Actually, yes. The boost::smart_ptr<...> is highly effective. Prior to that existing, I wrote a similar ref-counting library that has been deployed to hundreds of remote sites, running high-reliability industrial control code.

While complex, the ref-counting implementation gave me something that a GC system just can't deliver:

Determinism.

This system is running on a 300MHz embedded x86 hosts, in a solid-state industrial computer, and has to provide sub-millisecond timing with only occasional hiccups >1ms acceptable. I am unaware of a GC system that could deliver this.

These boxes run for years, with no memory leaks. The cost was, of course, ensuring that no "loops" of objects get created. This was a small price to pay for the benefits. Having written large systems using both GC and ref-counting, I still lean toward ref-counting, even if determinism isn't a strong requirement.

Of course, I'm one of those guys who loves C++, so take my opinions with a grain of salt...
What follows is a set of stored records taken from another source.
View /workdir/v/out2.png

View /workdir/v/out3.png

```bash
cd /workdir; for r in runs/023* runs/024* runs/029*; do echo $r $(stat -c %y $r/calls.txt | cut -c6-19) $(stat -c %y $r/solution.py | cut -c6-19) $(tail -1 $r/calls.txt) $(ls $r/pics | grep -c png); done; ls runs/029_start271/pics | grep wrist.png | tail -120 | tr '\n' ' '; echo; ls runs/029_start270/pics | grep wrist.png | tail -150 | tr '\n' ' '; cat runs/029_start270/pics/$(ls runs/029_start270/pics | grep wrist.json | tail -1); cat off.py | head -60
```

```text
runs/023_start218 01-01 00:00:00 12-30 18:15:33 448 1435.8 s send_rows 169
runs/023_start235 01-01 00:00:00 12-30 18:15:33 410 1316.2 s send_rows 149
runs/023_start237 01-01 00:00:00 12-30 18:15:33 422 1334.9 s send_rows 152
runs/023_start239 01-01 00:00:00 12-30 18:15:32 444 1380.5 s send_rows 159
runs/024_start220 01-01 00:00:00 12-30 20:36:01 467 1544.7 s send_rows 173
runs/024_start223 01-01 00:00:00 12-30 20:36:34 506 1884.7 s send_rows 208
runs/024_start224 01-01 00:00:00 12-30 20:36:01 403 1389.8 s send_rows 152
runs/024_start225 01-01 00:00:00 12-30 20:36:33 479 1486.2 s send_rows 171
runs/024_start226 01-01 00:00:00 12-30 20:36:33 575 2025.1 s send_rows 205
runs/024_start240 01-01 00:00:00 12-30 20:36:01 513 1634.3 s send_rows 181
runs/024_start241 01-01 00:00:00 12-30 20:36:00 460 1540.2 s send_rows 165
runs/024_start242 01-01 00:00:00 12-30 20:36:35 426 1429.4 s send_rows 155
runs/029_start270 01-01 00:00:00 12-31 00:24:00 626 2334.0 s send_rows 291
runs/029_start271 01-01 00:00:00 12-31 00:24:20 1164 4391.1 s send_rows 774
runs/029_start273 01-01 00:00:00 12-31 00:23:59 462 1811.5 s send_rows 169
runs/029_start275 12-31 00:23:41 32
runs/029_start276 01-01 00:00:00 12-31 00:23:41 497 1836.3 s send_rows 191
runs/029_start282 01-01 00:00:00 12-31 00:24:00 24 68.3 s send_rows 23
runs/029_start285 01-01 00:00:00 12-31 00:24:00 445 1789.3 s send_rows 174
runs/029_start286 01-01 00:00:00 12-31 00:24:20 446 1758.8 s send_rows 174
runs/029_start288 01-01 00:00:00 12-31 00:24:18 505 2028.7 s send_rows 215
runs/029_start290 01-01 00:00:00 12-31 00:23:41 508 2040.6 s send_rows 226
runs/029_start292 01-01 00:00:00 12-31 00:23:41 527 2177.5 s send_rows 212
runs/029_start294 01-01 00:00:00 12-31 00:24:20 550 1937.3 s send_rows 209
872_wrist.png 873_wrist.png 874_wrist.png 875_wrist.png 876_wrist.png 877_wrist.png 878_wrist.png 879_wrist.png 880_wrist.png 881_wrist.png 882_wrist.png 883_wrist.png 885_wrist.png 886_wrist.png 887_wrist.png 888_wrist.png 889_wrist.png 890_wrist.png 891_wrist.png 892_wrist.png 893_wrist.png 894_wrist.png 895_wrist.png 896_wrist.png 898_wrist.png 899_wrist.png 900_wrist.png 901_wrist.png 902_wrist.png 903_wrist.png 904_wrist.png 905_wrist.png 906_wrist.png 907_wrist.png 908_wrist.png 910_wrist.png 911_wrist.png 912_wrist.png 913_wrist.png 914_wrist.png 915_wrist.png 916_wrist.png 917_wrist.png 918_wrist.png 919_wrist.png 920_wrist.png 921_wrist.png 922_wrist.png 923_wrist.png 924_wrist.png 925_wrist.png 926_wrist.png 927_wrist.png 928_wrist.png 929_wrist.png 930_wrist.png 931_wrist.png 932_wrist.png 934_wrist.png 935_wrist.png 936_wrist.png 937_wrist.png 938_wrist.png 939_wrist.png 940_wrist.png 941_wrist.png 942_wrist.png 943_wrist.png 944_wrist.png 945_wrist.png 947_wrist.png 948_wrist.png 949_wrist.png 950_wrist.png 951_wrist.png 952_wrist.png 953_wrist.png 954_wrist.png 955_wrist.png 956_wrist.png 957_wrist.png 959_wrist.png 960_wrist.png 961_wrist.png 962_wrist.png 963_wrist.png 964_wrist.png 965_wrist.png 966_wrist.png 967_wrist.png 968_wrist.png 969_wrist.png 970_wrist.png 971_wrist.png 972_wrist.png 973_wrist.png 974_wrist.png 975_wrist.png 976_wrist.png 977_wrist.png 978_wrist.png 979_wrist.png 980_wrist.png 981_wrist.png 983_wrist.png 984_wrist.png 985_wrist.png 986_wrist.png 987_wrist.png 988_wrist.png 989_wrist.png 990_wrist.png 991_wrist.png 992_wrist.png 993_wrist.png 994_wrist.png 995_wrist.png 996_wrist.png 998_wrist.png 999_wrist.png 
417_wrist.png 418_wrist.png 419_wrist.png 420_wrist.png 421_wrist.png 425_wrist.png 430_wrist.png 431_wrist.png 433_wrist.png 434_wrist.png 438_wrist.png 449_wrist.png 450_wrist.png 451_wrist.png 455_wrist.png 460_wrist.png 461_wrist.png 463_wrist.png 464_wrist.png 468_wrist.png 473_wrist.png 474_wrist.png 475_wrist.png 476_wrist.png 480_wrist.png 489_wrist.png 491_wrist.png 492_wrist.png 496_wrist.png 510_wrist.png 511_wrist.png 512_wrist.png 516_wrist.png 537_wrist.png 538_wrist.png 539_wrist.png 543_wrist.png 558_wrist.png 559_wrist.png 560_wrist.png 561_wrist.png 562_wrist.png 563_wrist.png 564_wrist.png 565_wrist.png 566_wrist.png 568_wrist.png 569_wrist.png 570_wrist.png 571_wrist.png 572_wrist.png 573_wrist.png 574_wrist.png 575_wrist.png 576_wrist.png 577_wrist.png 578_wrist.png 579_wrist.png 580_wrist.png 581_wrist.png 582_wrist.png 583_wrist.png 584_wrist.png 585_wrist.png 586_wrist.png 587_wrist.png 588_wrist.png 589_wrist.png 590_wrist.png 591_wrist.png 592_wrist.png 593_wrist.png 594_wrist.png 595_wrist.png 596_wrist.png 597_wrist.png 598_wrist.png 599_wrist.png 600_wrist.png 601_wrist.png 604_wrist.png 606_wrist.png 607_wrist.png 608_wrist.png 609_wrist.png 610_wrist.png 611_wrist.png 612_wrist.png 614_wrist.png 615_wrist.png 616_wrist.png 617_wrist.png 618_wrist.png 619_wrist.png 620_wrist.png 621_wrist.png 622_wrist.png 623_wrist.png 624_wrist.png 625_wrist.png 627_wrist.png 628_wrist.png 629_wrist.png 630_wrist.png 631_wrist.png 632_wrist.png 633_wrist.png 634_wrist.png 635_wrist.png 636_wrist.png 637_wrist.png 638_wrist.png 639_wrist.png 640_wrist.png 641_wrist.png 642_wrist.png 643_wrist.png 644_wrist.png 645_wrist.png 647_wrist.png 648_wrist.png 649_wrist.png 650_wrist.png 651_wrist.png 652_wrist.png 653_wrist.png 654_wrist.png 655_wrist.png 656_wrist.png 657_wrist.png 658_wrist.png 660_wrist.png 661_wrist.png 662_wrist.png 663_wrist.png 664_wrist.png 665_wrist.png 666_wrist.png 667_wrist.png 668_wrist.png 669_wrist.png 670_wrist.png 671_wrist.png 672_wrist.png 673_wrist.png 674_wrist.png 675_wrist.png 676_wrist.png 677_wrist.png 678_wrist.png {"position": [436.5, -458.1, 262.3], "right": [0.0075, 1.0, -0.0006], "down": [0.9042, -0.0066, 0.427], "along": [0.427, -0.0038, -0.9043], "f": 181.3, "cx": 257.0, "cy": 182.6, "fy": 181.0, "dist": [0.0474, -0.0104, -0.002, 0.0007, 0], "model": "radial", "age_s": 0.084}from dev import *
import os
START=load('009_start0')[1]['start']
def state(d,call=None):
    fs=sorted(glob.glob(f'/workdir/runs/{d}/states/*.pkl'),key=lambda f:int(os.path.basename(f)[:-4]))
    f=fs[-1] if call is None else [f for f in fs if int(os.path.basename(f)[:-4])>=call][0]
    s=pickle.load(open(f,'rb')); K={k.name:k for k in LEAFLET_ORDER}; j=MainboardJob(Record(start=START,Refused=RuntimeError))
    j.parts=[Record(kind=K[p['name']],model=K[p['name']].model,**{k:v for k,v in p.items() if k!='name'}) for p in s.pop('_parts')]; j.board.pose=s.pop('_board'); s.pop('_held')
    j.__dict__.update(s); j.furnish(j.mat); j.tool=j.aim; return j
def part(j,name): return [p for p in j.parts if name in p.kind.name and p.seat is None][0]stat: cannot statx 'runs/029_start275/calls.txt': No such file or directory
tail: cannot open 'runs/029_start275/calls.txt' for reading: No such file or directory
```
IBM's Metronome[1] advertises maximum pause times in the hundreds of microseconds range. Cliff Click[2] cites a 10MB max heap for it so definitely not a cure-all but definitely something I'd like to play around with.

[1]http://domino.watson.ibm.com/comm/research_projects.nsf/page... [2]http://www.youtube.com/watch?v=uL2D3qzHtqY


Reference counting is not deterministic. Whenever a refcount is lowered to 0, you don't know how many subsequent references exist further up the chain that will also be lowered to 0. Lowering a refcount to 0 can result in an arbitrary amount of code to be executed depending on the references.

If you mean that reference counting, on average, tends to result in fewer amounts of random/unpredictable pauses than most GCs, then I agree.


I guess on that scale and probability, no code is deterministic.


reference counting is slower* then other forms of gc. My guess why its fairly fast in c++ has a lot to do whith how much you can avoid it by allocating things on the stack(of course you can do escape anaylsis but most gc'd languages don't have explicit stack allocation of non basic types)

*with a lot of collaries


I, too, love C++ and the boost smart pointer library.

In fact, it's been adopted into modern versions of the C++ standard itself. std::tr1::shared_ptr and std::shared_ptr.